According to the present invention described in detail above, a hard plate is buried in an elastic body alternately with the elastic body, and when a compressive load exceeding a predetermined value is applied in the vertical direction, the hard plate is hardened. The break point can be quantified and controlled by employing a structure in which the breaking load is set in advance so that the plate breaks, whereby the member below the pressing member in the vertical direction, for example, the bridge pier in the bridge When an excessive load due to a transmitted earthquake, etc. is applied, the load can be reduced by losing the supporting force of the pressing material with a compressive load exceeding the specified value, thereby reducing the mass and dispersing the mass. In addition, a large mass load has an effect of preventing breakage of a pier in a basic portion of a structure, that is, a bridge.

In any case, the maximum load (breaking) load can be quantified and set to a value lower than the ultimate strength or proof strength of the structure. It is effective to reduce.

[Brief description of the drawings]

FIG. 1 is an explanatory sectional view showing an embodiment;

FIG. 2 is an explanatory view showing plastic deformation of a hard plate due to a vertical load.
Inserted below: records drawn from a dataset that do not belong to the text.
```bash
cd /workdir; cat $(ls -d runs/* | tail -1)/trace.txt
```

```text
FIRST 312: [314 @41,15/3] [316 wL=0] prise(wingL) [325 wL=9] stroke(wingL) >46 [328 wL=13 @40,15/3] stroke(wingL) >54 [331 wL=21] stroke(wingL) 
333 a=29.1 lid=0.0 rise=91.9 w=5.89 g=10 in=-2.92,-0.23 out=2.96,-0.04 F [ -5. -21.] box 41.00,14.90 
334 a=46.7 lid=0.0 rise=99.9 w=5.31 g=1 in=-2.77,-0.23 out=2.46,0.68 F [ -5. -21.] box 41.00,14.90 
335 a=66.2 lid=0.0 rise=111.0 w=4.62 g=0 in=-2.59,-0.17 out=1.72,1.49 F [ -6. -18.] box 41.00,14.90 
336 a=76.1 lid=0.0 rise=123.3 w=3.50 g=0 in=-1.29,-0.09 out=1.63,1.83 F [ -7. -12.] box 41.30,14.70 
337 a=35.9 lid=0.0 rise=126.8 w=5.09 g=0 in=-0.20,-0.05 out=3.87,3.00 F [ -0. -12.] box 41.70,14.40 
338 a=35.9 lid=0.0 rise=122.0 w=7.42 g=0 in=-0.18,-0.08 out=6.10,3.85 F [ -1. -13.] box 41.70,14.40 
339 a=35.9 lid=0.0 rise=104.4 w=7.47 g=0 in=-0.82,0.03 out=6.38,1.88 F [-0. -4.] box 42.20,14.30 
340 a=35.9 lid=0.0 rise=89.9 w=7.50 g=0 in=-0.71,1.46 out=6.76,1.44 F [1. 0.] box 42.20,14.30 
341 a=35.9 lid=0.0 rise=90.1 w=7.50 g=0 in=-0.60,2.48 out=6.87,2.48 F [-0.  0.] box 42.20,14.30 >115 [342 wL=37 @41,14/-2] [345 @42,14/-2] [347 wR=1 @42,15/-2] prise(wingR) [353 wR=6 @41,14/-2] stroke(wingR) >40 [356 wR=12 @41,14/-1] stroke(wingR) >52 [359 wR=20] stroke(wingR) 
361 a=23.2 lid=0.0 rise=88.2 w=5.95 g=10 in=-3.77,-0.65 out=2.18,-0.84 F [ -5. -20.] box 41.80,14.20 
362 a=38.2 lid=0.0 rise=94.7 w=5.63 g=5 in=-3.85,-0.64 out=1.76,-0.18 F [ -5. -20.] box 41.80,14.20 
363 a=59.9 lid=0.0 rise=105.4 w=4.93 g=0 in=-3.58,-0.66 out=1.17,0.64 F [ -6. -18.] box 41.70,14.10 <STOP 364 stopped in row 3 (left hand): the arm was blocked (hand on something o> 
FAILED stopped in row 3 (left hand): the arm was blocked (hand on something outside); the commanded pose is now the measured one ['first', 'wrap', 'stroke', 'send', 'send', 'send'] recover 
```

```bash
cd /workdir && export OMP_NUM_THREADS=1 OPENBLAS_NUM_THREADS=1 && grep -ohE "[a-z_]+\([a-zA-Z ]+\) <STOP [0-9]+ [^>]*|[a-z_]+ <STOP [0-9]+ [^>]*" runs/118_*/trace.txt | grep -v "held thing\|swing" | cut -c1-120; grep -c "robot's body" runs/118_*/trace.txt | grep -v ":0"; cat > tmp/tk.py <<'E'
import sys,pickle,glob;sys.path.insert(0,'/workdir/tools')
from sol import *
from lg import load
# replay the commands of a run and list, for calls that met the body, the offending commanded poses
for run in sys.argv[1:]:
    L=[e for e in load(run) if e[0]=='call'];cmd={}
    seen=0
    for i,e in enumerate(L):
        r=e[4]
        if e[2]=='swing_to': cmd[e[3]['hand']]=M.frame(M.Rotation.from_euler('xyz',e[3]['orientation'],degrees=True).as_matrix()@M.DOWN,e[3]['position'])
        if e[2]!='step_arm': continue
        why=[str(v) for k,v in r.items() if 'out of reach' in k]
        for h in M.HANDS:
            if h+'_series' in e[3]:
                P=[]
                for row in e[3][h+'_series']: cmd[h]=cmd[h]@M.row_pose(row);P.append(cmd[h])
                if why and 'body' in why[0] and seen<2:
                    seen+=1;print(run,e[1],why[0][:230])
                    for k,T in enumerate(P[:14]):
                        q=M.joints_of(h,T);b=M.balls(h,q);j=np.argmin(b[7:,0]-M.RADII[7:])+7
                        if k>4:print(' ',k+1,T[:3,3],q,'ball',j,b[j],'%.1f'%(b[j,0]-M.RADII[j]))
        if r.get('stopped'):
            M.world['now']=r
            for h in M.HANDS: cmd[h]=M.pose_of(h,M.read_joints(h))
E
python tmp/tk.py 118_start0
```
FIG. 3 is an explanatory view of an example used for bearing between a pier and a bridge girder.

FIG. 4 is an explanatory view of an example used in a bridge girder prevention device for a bridge girder.

FIG. 5 is a graph showing compression performance characteristics of a laminate.

FIG. 6 is a plan view showing a configuration example of another hard plate.

FIG. 7 is a side view of the same.

FIG. 8 is a plan view showing a configuration example of another hard plate.

FIG. 9 is a side view of the same.

FIG. 10 is a plan view showing a configuration example of another hard plate.

FIG. 11 is a side view of the same.

FIG. 12 is an explanatory diagram showing a conventional example.

[Explanation of symbols]

 DESCRIPTION OF SYMBOLS 1 Elastic material 2 Hard plate 3 Pressing material 4 Breaking part

 ────────────────────────────────────────────────── ─── Continued on the front page (72) Inventor Miwa Kotani 1058 Nakao, Uozumi-cho, Akashi-shi, Hyogo F-term in Shibata Industry Co., Ltd. (reference) 2D059 AA03 AA05 GG01 GG05 GG30 GG35 GG56 3J048 AA01 BA08 BC09 CB07 DA01 DA04 EA38 3J059 AA10 BA43 BC04 BC06 GA42 3J066 AA26 AA30 BA04 BB04 BD10 BE06 BF11 BF20 BG02 BG04

Claims (6)

[Claims] 1. A pressing member characterized in that a hard plate is laminated and buried in an elastic body so as to be alternated with the elastic body, and the breaking value of the hard plate is set in advance. 2. A pressing member, wherein a hard plate is laminated and buried in an elastic body so as to be alternated with the elastic body, and a plastic deformation value of the hard plate is set in advance. 3. A structure in which a hard plate is laminated and buried in an elastic body so as to alternate with the elastic body, and a breaking load is predetermined so that the laminated portion is broken when a predetermined load is applied in a shearing direction. Pressing material characterized by doing. 4. A pressing material according to claim 1, wherein a breaking portion is formed in a part of the hard plate and a breaking load in a vertical direction is determined. 5. The pressing member according to claim 1, wherein the hard plate is a synthetic resin plate. 6. The pressing member according to claim 1, wherein the elastic body is rubber.